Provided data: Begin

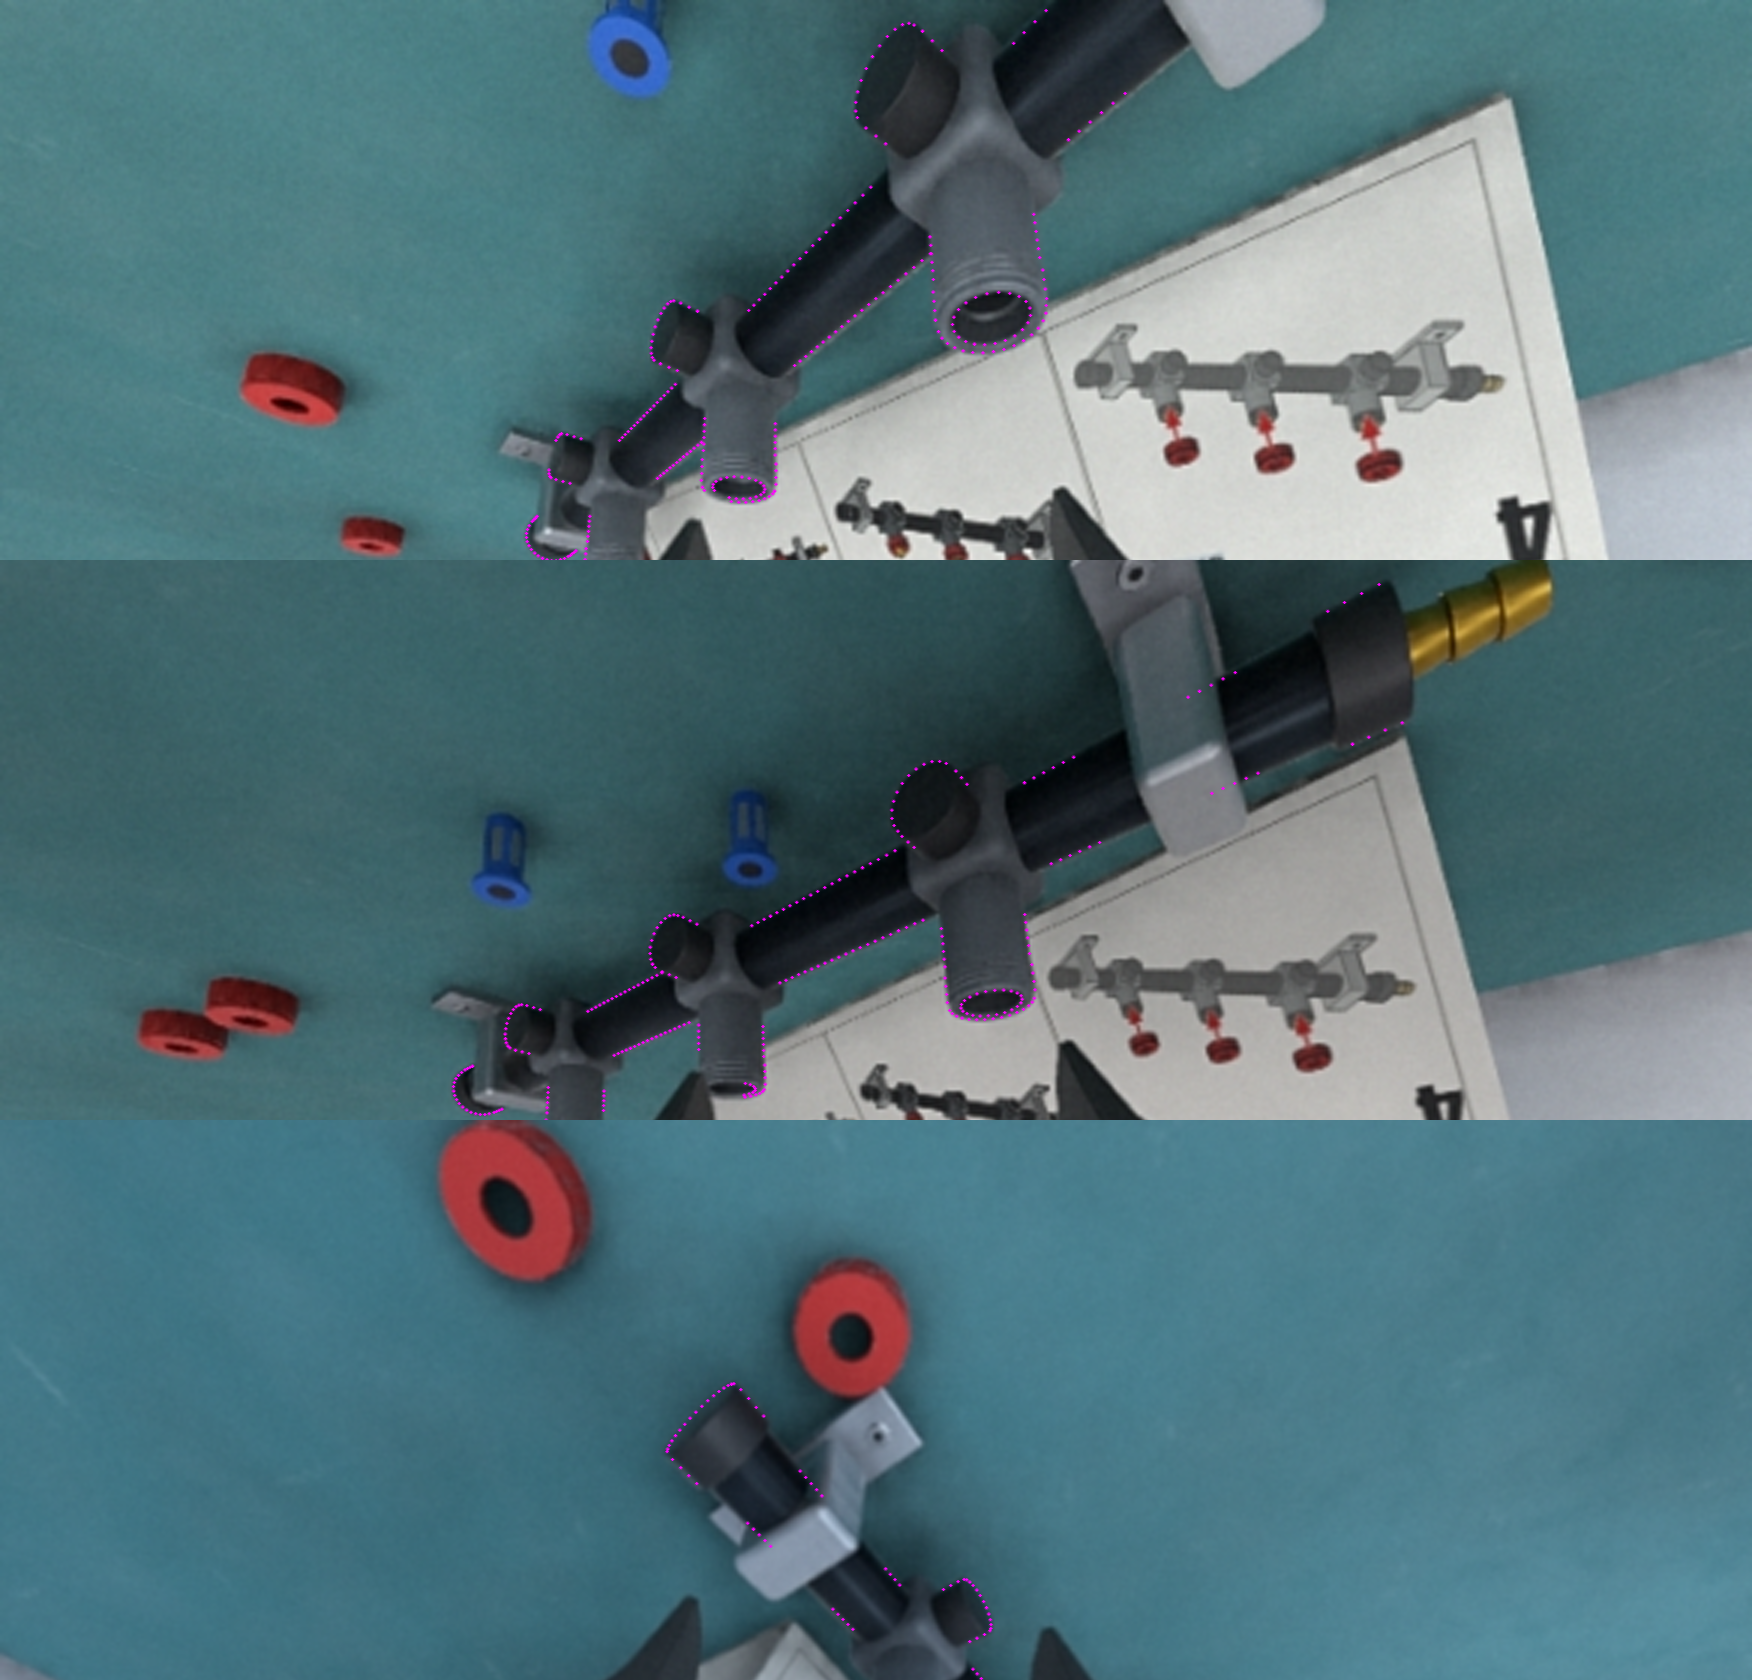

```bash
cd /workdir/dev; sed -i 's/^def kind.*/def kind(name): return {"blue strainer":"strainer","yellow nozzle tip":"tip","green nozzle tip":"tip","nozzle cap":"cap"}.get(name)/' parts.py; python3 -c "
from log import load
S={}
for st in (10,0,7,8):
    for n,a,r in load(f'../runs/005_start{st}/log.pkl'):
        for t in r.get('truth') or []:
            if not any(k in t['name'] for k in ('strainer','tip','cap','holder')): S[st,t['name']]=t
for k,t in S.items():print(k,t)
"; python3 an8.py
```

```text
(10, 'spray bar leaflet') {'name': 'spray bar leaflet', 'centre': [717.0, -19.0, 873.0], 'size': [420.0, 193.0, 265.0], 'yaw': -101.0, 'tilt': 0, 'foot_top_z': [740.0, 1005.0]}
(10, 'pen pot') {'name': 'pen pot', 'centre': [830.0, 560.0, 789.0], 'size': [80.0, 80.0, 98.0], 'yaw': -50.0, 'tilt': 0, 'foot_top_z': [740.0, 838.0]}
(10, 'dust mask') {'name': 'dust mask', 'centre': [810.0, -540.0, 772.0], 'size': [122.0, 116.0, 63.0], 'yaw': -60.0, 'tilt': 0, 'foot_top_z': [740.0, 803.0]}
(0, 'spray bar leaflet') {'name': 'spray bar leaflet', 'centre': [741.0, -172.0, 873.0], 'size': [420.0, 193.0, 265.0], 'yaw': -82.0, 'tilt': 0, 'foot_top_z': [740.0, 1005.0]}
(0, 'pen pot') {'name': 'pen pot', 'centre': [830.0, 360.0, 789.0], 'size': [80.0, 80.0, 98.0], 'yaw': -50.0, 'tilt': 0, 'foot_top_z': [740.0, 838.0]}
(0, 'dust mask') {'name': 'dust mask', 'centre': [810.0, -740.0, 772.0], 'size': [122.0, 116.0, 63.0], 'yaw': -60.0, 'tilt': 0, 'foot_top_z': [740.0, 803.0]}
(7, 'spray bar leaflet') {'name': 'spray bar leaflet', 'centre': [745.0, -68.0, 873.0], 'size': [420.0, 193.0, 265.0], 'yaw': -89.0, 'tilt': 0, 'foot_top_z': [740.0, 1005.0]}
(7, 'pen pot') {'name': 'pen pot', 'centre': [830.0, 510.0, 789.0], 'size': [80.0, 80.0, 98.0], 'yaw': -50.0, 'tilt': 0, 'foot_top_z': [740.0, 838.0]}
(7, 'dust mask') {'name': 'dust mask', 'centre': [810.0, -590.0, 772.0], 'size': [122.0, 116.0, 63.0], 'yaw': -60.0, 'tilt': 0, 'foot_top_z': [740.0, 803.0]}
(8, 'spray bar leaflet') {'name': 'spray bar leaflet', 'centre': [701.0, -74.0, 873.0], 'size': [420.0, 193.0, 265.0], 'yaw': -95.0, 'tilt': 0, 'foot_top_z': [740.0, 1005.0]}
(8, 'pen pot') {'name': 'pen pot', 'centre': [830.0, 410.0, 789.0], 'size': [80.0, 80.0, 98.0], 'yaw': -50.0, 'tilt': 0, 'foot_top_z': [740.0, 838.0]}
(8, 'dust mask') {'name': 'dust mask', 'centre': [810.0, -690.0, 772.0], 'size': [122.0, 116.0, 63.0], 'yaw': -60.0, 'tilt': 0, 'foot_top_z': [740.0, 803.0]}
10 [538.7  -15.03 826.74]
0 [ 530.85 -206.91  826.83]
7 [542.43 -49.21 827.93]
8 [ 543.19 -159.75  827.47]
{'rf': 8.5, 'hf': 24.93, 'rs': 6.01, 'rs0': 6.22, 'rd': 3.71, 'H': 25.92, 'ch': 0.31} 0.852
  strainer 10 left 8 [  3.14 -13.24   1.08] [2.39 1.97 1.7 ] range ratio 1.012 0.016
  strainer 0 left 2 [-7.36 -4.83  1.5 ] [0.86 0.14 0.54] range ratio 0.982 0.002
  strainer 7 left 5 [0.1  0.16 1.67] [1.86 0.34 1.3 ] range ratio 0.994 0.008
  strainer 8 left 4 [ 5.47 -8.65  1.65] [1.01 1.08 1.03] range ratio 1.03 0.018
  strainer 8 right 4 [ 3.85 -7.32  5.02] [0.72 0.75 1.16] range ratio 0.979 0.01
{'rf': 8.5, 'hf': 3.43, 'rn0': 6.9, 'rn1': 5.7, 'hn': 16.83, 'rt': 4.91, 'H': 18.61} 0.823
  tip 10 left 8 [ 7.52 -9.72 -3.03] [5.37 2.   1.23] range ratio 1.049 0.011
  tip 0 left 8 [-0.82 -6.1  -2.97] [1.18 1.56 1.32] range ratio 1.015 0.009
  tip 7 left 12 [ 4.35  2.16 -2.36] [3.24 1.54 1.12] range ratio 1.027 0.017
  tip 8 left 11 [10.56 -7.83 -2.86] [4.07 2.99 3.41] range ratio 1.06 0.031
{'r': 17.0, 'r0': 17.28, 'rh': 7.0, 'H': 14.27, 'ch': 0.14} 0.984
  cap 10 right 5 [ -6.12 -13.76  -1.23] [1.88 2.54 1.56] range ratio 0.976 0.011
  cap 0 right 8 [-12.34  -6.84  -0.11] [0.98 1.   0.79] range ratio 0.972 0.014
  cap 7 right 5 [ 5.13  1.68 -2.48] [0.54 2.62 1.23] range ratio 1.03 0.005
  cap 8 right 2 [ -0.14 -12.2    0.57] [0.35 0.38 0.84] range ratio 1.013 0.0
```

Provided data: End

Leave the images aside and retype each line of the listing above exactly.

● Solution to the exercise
```bash
cd /workdir/dev; sed -i 's/^def kind.*/def kind(name): return {"blue strainer":"strainer","yellow nozzle tip":"tip","green nozzle tip":"tip","nozzle cap":"cap"}.get(name)/' parts.py; python3 -c "
from log import load
S={}
for st in (10,0,7,8):
    for n,a,r in load(f'../runs/005_start{st}/log.pkl'):
        for t in r.get('truth') or []:
            if not any(k in t['name'] for k in ('strainer','tip','cap','holder')): S[st,t['name']]=t
for k,t in S.items():print(k,t)
"; python3 an8.py
```

```text
(10, 'spray bar leaflet') {'name': 'spray bar leaflet', 'centre': [717.0, -19.0, 873.0], 'size': [420.0, 193.0, 265.0], 'yaw': -101.0, 'tilt': 0, 'foot_top_z': [740.0, 1005.0]}
(10, 'pen pot') {'name': 'pen pot', 'centre': [830.0, 560.0, 789.0], 'size': [80.0, 80.0, 98.0], 'yaw': -50.0, 'tilt': 0, 'foot_top_z': [740.0, 838.0]}
(10, 'dust mask') {'name': 'dust mask', 'centre': [810.0, -540.0, 772.0], 'size': [122.0, 116.0, 63.0], 'yaw': -60.0, 'tilt': 0, 'foot_top_z': [740.0, 803.0]}
(0, 'spray bar leaflet') {'name': 'spray bar leaflet', 'centre': [741.0, -172.0, 873.0], 'size': [420.0, 193.0, 265.0], 'yaw': -82.0, 'tilt': 0, 'foot_top_z': [740.0, 1005.0]}
(0, 'pen pot') {'name': 'pen pot', 'centre': [830.0, 360.0, 789.0], 'size': [80.0, 80.0, 98.0], 'yaw': -50.0, 'tilt': 0, 'foot_top_z': [740.0, 838.0]}
(0, 'dust mask') {'name': 'dust mask', 'centre': [810.0, -740.0, 772.0], 'size': [122.0, 116.0, 63.0], 'yaw': -60.0, 'tilt': 0, 'foot_top_z': [740.0, 803.0]}
(7, 'spray bar leaflet') {'name': 'spray bar leaflet', 'centre': [745.0, -68.0, 873.0], 'size': [420.0, 193.0, 265.0], 'yaw': -89.0, 'tilt': 0, 'foot_top_z': [740.0, 1005.0]}
(7, 'pen pot') {'name': 'pen pot', 'centre': [830.0, 510.0, 789.0], 'size': [80.0, 80.0, 98.0], 'yaw': -50.0, 'tilt': 0, 'foot_top_z': [740.0, 838.0]}
(7, 'dust mask') {'name': 'dust mask', 'centre': [810.0, -590.0, 772.0], 'size': [122.0, 116.0, 63.0], 'yaw': -60.0, 'tilt': 0, 'foot_top_z': [740.0, 803.0]}
(8, 'spray bar leaflet') {'name': 'spray bar leaflet', 'centre': [701.0, -74.0, 873.0], 'size': [420.0, 193.0, 265.0], 'yaw': -95.0, 'tilt': 0, 'foot_top_z': [740.0, 1005.0]}
(8, 'pen pot') {'name': 'pen pot', 'centre': [830.0, 410.0, 789.0], 'size': [80.0, 80.0, 98.0], 'yaw': -50.0, 'tilt': 0, 'foot_top_z': [740.0, 838.0]}
(8, 'dust mask') {'name': 'dust mask', 'centre': [810.0, -690.0, 772.0], 'size': [122.0, 116.0, 63.0], 'yaw': -60.0, 'tilt': 0, 'foot_top_z': [740.0, 803.0]}
10 [538.7  -15.03 826.74]
0 [ 530.85 -206.91  826.83]
7 [542.43 -49.21 827.93]
8 [ 543.19 -159.75  827.47]
{'rf': 8.5, 'hf': 24.93, 'rs': 6.01, 'rs0': 6.22, 'rd': 3.71, 'H': 25.92, 'ch': 0.31} 0.852
  strainer 10 left 8 [  3.14 -13.24   1.08] [2.39 1.97 1.7 ] range ratio 1.012 0.016
  strainer 0 left 2 [-7.36 -4.83  1.5 ] [0.86 0.14 0.54] range ratio 0.982 0.002
  strainer 7 left 5 [0.1  0.16 1.67] [1.86 0.34 1.3 ] range ratio 0.994 0.008
  strainer 8 left 4 [ 5.47 -8.65  1.65] [1.01 1.08 1.03] range ratio 1.03 0.018
  strainer 8 right 4 [ 3.85 -7.32  5.02] [0.72 0.75 1.16] range ratio 0.979 0.01
{'rf': 8.5, 'hf': 3.43, 'rn0': 6.9, 'rn1': 5.7, 'hn': 16.83, 'rt': 4.91, 'H': 18.61} 0.823
  tip 10 left 8 [ 7.52 -9.72 -3.03] [5.37 2.   1.23] range ratio 1.049 0.011
  tip 0 left 8 [-0.82 -6.1  -2.97] [1.18 1.56 1.32] range ratio 1.015 0.009
  tip 7 left 12 [ 4.35  2.16 -2.36] [3.24 1.54 1.12] range ratio 1.027 0.017
  tip 8 left 11 [10.56 -7.83 -2.86] [4.07 2.99 3.41] range ratio 1.06 0.031
{'r': 17.0, 'r0': 17.28, 'rh': 7.0, 'H': 14.27, 'ch': 0.14} 0.984
  cap 10 right 5 [ -6.12 -13.76  -1.23] [1.88 2.54 1.56] range ratio 0.976 0.011
  cap 0 right 8 [-12.34  -6.84  -0.11] [0.98 1.   0.79] range ratio 0.972 0.014
  cap 7 right 5 [ 5.13  1.68 -2.48] [0.54 2.62 1.23] range ratio 1.03 0.005
  cap 8 right 2 [ -0.14 -12.2    0.57] [0.35 0.38 0.84] range ratio 1.013 0.0
```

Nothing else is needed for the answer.